Data Alliance at the 2026 Africa Editors’ Forum
This year’s Africa Editors Congress brought together over 250 media leaders, including editors-in-chief, media executives, and policymakers, to address the “multifaceted crisis” facing journalism on the continent.
Under the theme: Reclaiming Value, Rebuilding Trust, Redefining Sustainability, the inaugural congress was held in Nairobi from 23rd-24th February 2026 at the Aga Khan University Graduate School for Media and Communications.
The event included a special focus on Data Access and Policy alerting participants to the African Commission on Human and Peoples’ Rights’ Resolution 620 and the related draft Guidelines.
The members of African Alliance Team were given the opportunity to present in a session “Making Access to Data Policy Changes Work for Journalists and Publishers.” Moderated by Article 19’s Sarah Wesonga, the session highlighted the opportunity for media to use Resolution 620 and embed media-relevant norms into the draft Guidelines and wider African data governance frameworks.
Prof Guy Berger raised the issue of unlocking data for Africa and why editors and journalists have a stake in data sharing to foster information as public good. He brought out the salient points of the Guidelines by stressing that data is an indispensable tool for public accountability. To this end, he said, governments and private entities must be governed to ensure that data is accessible to researchers, civil society watchdogs, and journalists.
Further, the prof noted that the Guidelines require platforms to commit to refraining from legal actions alleging breach of contract, intellectual property infringement, or unauthorised access. This would free up African researchers, journalists and civil society actors who engage in the automated collection of publicly accessible data from their services for legitimate public interest purposes.
The Guidelines also propose adequate policies and processes to enable rapid access to elections data during the electoral period and timely responses to threats to data integrity or data-driven disinformation. Data may only be legitimately withheld as an exemption if its release would violate internationally justified limits.
Juliet Nanfuka from CIPESA and Rosemary Okello-Orlale from Africa Media Hub-Strathmore University Business School gave a presentation on how the Guidelines can support newsrooms across Africa. The following areas were discussed:
• Strengthening investigative reporting
• Negotiating with platforms on audience reach and advertising transparency.
• Navigating debates around data sovereignty
Also discussed was how newsrooms are currently operating within deep data asymmetrical areas. For example.
• How various governments are controlling critical public-interest datasets that are often inaccessible.
• How global platforms are controlling data on audience reach, advertising metrics and online news distribution.
• How AI systems extract value from media content without transparent data flows.
• How editors struggle to negotiate revenue and visibility without full information and data parity.
The session had a lively discussion and the following questions that came up were:
• Question 1: What problem was Resolution 620 responding to, and what governance gap does it aim to address?
• Question 2: From a media perspective, which elements of the draft guidelines most directly affect journalists’ ability to access public or platform-held data?
• Question 3: If you were advising editors in this room, where should they pay attention first?

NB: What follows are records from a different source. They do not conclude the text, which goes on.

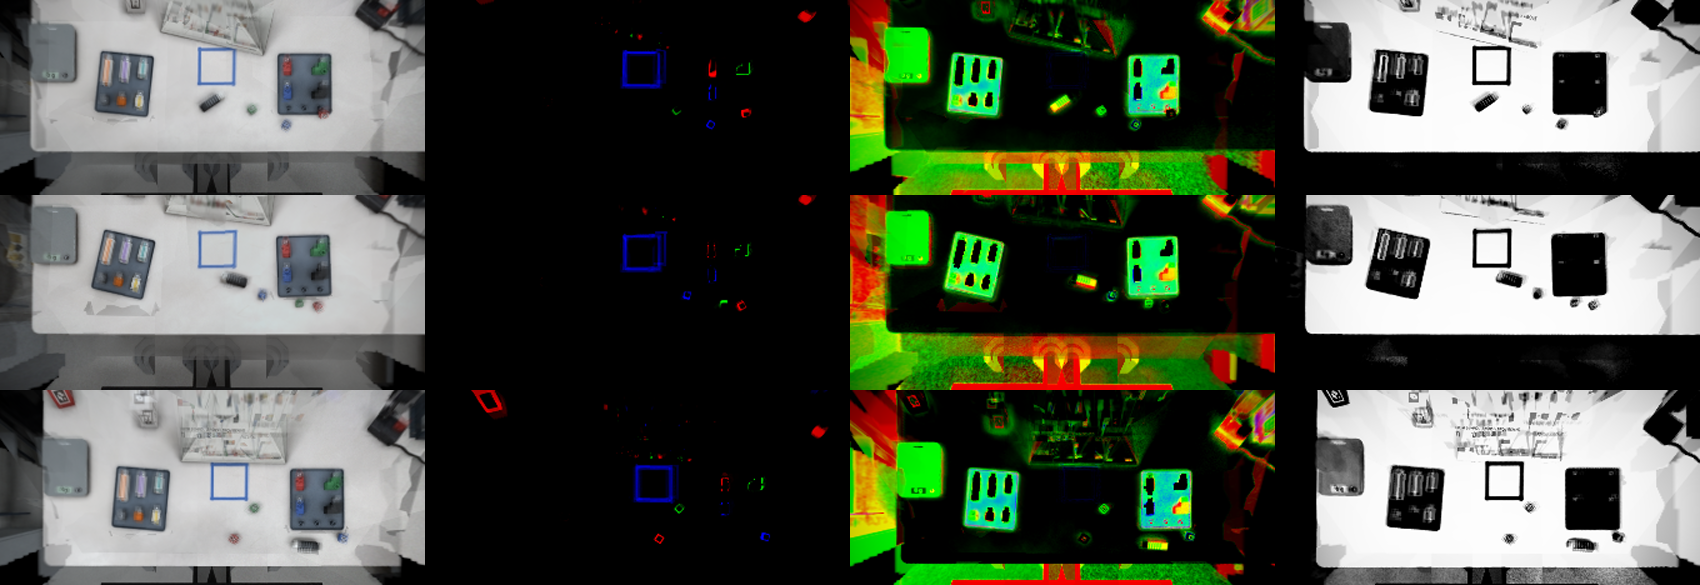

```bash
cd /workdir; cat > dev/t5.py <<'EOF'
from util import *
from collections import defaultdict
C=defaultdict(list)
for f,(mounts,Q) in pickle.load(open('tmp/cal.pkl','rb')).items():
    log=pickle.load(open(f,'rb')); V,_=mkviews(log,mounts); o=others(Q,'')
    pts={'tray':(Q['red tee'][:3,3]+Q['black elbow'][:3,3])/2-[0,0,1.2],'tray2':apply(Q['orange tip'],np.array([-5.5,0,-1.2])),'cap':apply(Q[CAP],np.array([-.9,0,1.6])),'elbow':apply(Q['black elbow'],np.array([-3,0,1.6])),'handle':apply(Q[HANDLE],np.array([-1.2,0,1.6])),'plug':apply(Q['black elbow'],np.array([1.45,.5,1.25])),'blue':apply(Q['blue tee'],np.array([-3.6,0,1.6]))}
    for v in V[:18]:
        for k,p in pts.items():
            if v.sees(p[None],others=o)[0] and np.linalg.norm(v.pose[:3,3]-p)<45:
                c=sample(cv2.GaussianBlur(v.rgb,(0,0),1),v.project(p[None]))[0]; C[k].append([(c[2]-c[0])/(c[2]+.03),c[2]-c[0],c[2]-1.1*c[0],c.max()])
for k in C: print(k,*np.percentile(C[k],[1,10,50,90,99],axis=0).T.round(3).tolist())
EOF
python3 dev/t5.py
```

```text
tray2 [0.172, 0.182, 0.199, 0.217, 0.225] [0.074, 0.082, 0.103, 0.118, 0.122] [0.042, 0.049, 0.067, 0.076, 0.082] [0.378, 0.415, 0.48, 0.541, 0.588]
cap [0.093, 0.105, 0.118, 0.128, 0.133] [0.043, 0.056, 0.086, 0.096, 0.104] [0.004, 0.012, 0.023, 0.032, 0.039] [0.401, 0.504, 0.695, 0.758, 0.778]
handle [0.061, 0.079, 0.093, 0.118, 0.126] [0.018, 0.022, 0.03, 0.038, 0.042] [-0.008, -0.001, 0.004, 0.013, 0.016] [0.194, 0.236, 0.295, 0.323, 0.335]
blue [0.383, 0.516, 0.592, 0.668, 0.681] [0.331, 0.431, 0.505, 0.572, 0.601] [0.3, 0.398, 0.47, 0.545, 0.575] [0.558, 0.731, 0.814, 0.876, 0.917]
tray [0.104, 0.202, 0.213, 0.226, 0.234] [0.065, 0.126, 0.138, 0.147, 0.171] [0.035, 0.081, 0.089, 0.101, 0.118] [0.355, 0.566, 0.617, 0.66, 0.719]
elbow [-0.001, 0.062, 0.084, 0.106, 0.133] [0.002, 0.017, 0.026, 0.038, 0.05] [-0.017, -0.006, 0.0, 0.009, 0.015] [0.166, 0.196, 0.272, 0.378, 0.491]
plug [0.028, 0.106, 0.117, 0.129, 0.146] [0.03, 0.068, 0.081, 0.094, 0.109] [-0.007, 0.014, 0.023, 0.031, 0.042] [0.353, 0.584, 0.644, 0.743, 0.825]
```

• Question 4: Where is the media sector in the ACHPR process, and what influence can editors realistically have at this stage?
• Question 5: If adopted, how could these guidelines strengthen African media’s leverage in negotiations with governments or global tech platforms?
• Question 6: How does limited access to audience and advertising data currently weaken newsroom sustainability today?
• Question 7: Can improved access to data genuinely rebalance power between African publishers and global platforms, or are deeper structural reforms required?
• Question 8: Where does data sovereignty strengthen media ecosystems, and where might it risk limiting press freedom?